Among the goals of Primary Care First is to create a seamless continuum of care, according to CMS. The payment options also are designed to test whether delivery of advanced primary care can reduce health care costs, asking eligible primary care practices to assume financial risk in exchange for reduced administrative burdens and performance-based payments.

Though Northwestern Medicine HomeCare Physicians and Suncrest Hospice do not have a financial relationship that results in shared payments or cost savings as would exist in a Primary Care First-oriented partnership, they demonstrate how a hospices can work together with primary care providers to coordinate patient-centered care.

Whether on the primary care or hospice side, the patient’s wishes and goals greatly inform the trajectory of care.

“When choosing a hospice provider the patient’s choice is paramount. We make sure we are transparent with patients and families and that the patient’s choices are our most important consideration,” James Sperka, director of clinical services for Suncrest, told Hospice News. “What we see is that the health care model is shifting care delivery towards the patient’s home. There is nothing like a hospice team to allow patients and family to do that. Patients feel more safe and comfortable in their homes, and some are unable to come to a doctor’s office or other location without great difficulty.”

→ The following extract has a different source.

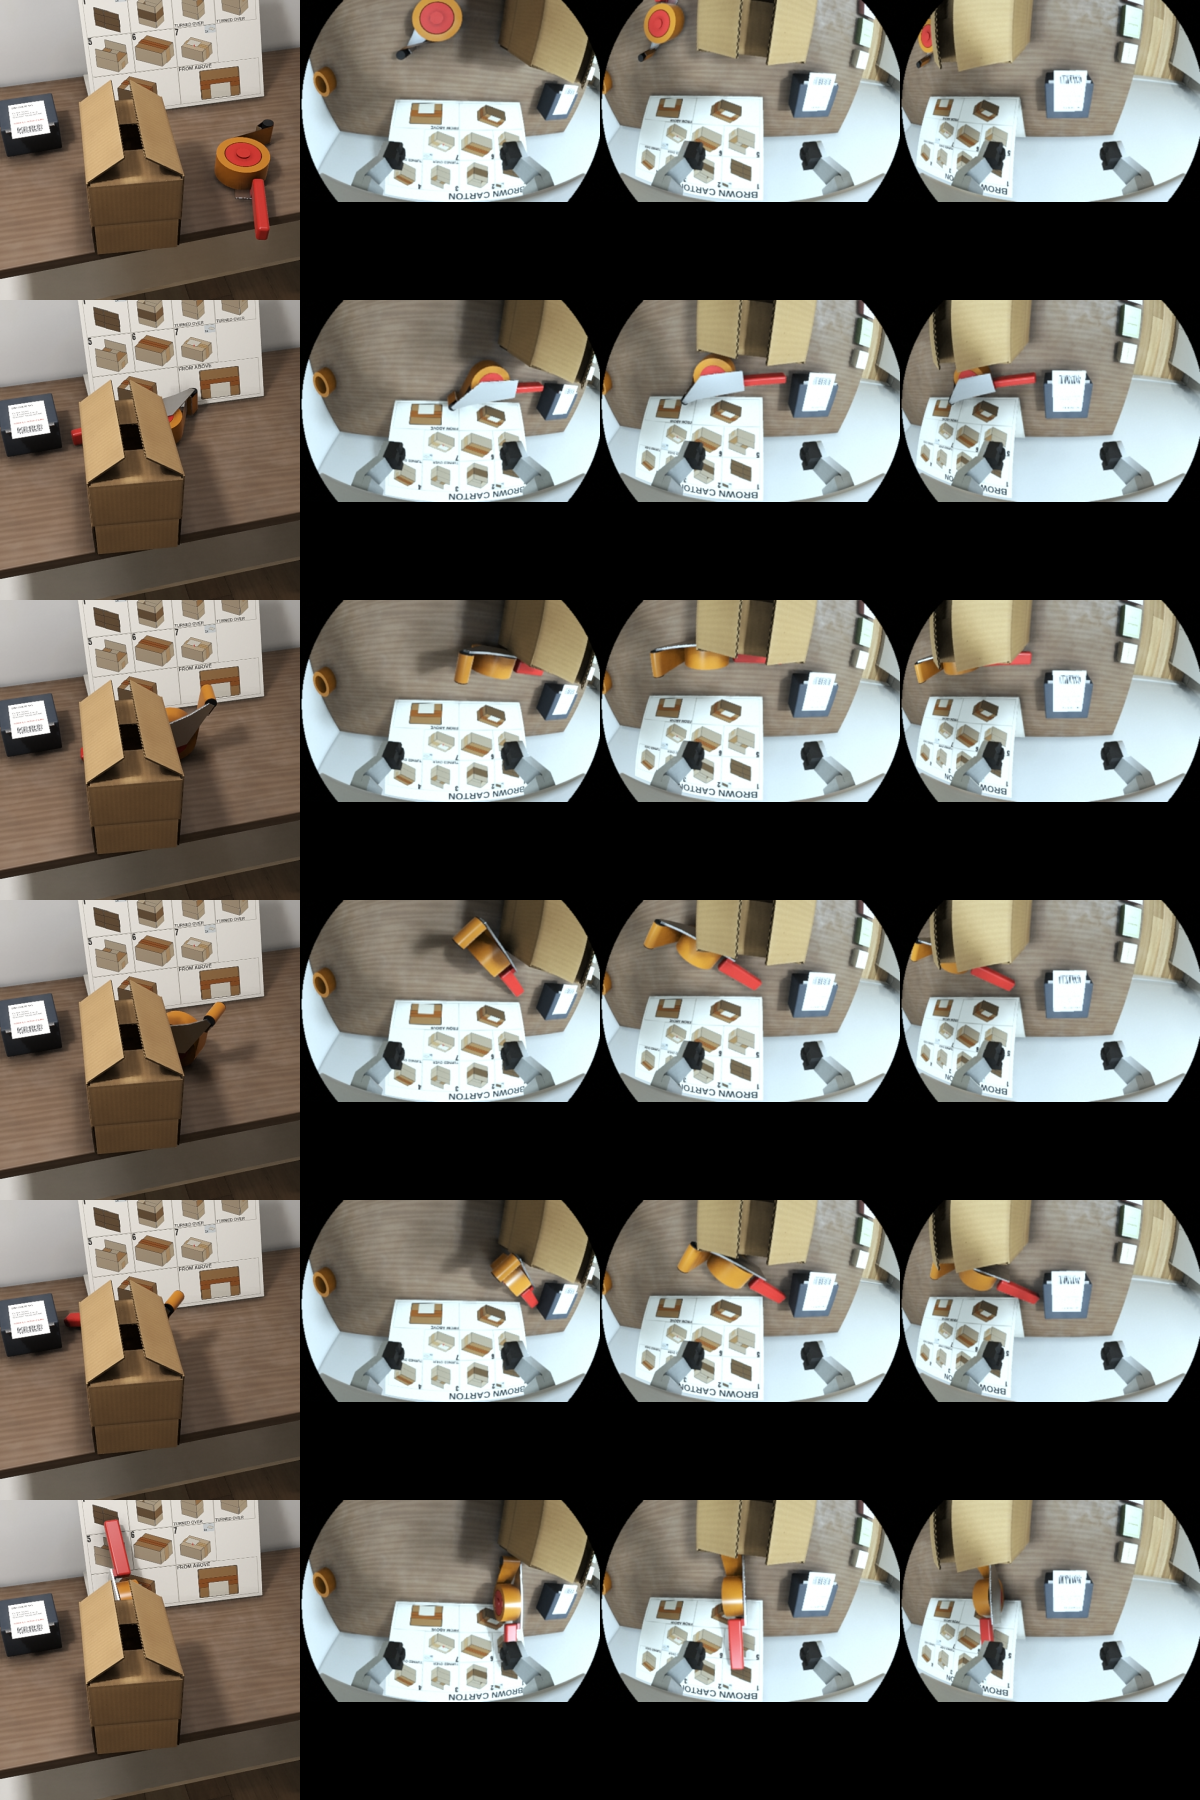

Home-based primary care and hospice complement each other well to meet the full spectrum of a terminally ill patient’s needs, according to Cornwell. Northwestern Medicine HomeCare Physicians is a component of a large Chicago area-based health system that employs more than 1,000 doctors. The program’s two physicians make 12% of the entire system’s hospice referrals. 

“We tend to get patients close to the end of life. Doctors tend to refer patients to [the home-based primary care program] when they know the patient can no longer get into their offices. So we work with hospice a lot,” Cornwell said. “We have a mutual relationship in which they provide nurses, aides and social workers that we don’t provide, and we provide the medical knowledge they need for orders, medication and equipment.”